US Secretary of State Rex Tillerson will meet with NATO members next week in Brussels, officials said Friday, as alliance diplomats struggled to reschedule a key meeting.
The transatlantic alliance’s leading partner threw planning for an April 5 summit of NATO foreign ministers into chaos on Tuesday, when Tillerson revealed he would not be attending.
Faced with the embarrassment of a no-show that would have called President Donald Trump’s commitment to US allies into question, member states decided to try to pick a new date.
But now, US officials say Tillerson will head to Brussels on Friday next week regardless, even though members are still seeking a new date for the talks.
“The Secretary of State will visit NATO in Brussels, Belgium,” acting State Department spokesman Mark Toner said, without revealing any details of planned meetings.
In Brussels, NATO officials were also cautious, telling AFP that they hoped to reschedule the full ministerial meeting to Friday but that a decision would not be made before Monday.
“There are ongoing consultations on scheduling among the allies.

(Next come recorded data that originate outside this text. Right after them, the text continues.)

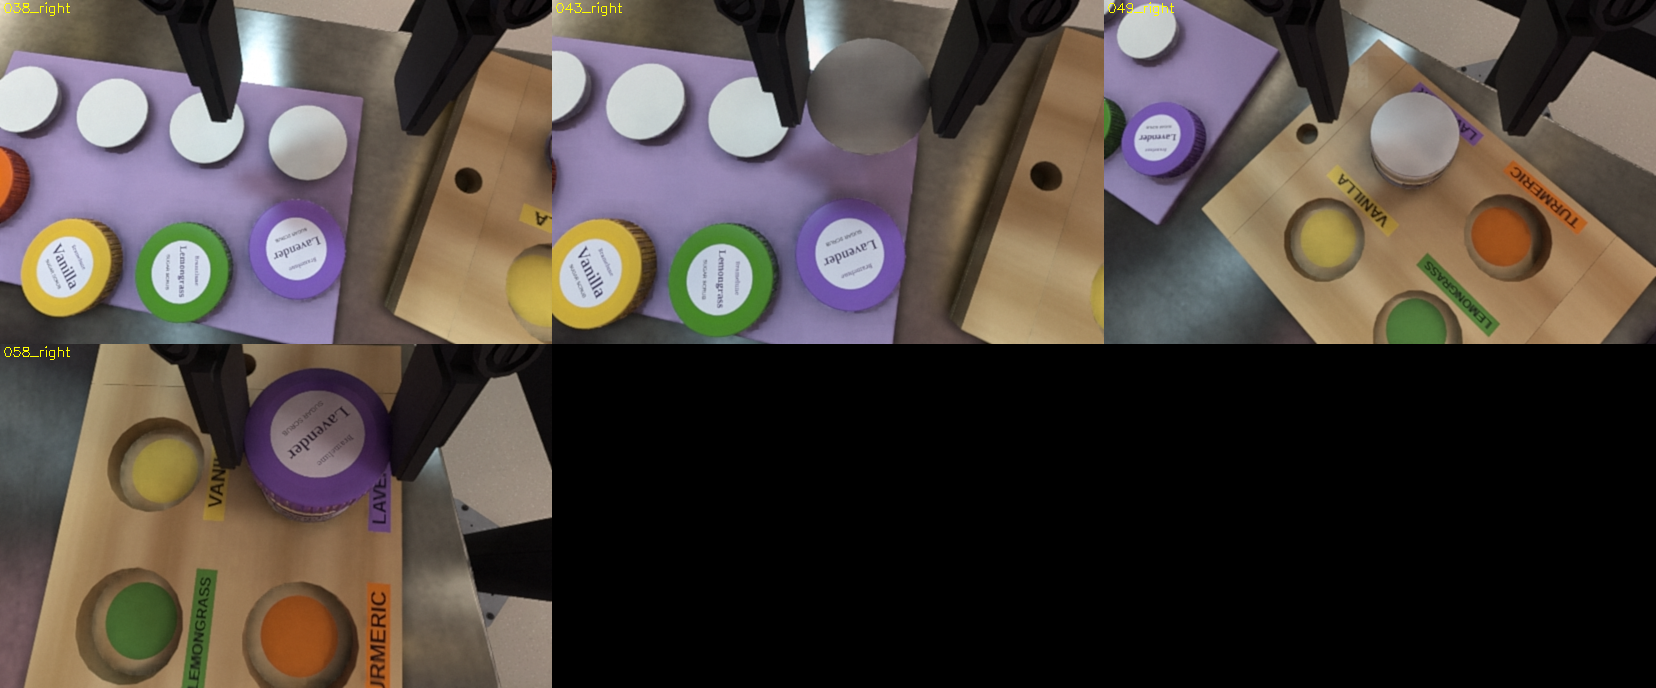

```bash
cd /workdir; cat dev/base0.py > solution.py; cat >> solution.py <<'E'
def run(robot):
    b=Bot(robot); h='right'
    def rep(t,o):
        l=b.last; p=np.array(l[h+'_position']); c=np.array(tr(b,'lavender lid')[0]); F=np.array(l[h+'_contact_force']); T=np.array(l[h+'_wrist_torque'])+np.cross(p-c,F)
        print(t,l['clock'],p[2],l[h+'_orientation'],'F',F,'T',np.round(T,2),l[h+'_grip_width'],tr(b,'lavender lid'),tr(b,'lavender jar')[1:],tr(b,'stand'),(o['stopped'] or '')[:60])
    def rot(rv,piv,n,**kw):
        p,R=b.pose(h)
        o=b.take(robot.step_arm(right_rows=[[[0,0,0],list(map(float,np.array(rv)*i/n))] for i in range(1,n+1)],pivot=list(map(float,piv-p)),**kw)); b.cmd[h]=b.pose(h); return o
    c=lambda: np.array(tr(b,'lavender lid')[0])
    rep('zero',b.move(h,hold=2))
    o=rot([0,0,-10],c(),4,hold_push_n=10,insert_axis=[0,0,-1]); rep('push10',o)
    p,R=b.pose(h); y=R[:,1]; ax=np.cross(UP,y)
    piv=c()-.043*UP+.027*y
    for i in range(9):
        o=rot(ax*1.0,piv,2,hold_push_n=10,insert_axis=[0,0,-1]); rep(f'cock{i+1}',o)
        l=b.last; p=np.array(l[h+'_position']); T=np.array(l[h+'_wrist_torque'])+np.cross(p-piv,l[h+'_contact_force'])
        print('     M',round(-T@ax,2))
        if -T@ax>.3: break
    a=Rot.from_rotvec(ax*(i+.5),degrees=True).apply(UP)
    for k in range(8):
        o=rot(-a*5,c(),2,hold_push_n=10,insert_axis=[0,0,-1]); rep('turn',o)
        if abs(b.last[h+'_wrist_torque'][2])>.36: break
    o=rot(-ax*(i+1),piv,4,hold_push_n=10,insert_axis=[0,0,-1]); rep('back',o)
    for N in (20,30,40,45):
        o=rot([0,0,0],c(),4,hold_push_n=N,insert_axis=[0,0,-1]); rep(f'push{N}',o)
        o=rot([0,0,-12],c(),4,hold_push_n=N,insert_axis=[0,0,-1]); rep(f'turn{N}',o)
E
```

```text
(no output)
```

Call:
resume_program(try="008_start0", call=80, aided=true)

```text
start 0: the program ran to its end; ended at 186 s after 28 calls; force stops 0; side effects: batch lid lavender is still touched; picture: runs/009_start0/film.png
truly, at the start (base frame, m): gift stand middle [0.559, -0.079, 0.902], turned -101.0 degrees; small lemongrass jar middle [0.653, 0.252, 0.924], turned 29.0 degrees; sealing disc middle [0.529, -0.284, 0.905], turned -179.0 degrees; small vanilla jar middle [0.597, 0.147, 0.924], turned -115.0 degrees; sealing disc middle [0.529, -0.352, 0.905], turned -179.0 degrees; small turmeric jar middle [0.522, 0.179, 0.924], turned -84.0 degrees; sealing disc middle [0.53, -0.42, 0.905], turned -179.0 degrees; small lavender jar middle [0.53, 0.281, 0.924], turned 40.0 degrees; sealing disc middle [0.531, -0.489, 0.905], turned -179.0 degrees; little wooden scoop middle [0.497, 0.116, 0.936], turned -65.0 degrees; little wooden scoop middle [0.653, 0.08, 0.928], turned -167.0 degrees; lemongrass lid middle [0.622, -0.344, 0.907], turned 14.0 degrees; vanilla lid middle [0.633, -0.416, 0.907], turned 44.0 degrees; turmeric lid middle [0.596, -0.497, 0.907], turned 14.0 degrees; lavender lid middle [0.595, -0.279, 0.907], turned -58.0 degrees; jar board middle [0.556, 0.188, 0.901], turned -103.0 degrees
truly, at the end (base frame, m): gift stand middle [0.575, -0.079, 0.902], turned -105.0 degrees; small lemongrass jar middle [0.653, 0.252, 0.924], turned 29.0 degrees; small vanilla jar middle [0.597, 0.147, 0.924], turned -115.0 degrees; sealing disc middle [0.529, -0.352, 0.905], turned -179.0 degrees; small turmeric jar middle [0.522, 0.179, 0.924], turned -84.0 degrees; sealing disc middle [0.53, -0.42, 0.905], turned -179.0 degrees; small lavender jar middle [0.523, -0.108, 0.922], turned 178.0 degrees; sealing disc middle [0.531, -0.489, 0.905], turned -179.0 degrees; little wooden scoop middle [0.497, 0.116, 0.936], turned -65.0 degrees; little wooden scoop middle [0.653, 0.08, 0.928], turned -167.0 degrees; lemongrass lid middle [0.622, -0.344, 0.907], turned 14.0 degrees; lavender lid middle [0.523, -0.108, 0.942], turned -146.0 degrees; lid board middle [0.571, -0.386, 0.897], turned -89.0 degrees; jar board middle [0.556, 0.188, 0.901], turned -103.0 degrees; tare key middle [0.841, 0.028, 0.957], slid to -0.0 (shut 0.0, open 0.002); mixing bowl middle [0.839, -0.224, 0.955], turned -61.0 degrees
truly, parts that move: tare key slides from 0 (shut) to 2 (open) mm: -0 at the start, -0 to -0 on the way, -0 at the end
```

The dates of ministerial meetings have to be agreed by all 28 allies,” one said, speaking on condition of anonymity.
Officials suggested that the complicating factor might be the agenda of Britain’s Foreign Secretary Boris Johnson, who might not be able to make it to Brussels on March 31.
On Tuesday, the State Department confirmed that Tillerson would not be able to attend the long-planned April 5 and 6 meeting.
Chinese leader Xi Jinping is expected to visit President Donald Trump in the United States in early April, and Tillerson would be expected to attend their meetings.
But his office has not confirmed that engagement, and word that Tillerson would stay away from the NATO talks stirred doubt about US commitment to its allies.
NATO member Turkey’s Foreign Minister Mevlut Cavusoglu has already announced that he expects to meet Tillerson in Ankara on Thursday, March 30.
Toner said Tillerson would also meet President Recep Tayyip Erdogan during the visit, and “discuss the way forward with our campaign to defeat ISIS in Syria and Iraq.”
After almost two months in the job, Tillerson has yet to appoint a deputy or any assistant secretaries, has largely avoided the media and works with a small inner circle of advisers.
The administration, meanwhile, has been scrambling to reaffirm its commitment to US military alliances after Trump called into question their usefulness during the presidential campaign.
Last week, after meeting Chancellor Angela Merkel, Trump claimed Germany owes “vast sums of money to NATO and the United States,” reviving his charge that allies do not pay their way.
Defense Secretary Jim Mattis, a former Marine general, has declared US support for NATO, and last week Tillerson reaffirmed ties with Asian allies Japan and South Korea.
But Tillerson’s absence from the foreign ministers’ meeting would have been noted with concern, especially by newer East European members on its exposed east flank.
The United States has worked with NATO to shore up support for the pro-western government in Kiev after Russia’s annexation of Crimea and its support for a bloody uprising in eastern Ukraine.
Combined with economic sanctions, the deployment of more NATO troops from Western members to frontline Eastern allies in the Baltics and Poland was intended to send a signal to Moscow.
But during his presidential campaign, Trump raised eyebrows by expressing admiration for Russian President Vladimir Putin and dismissing NATO as “obsolete.”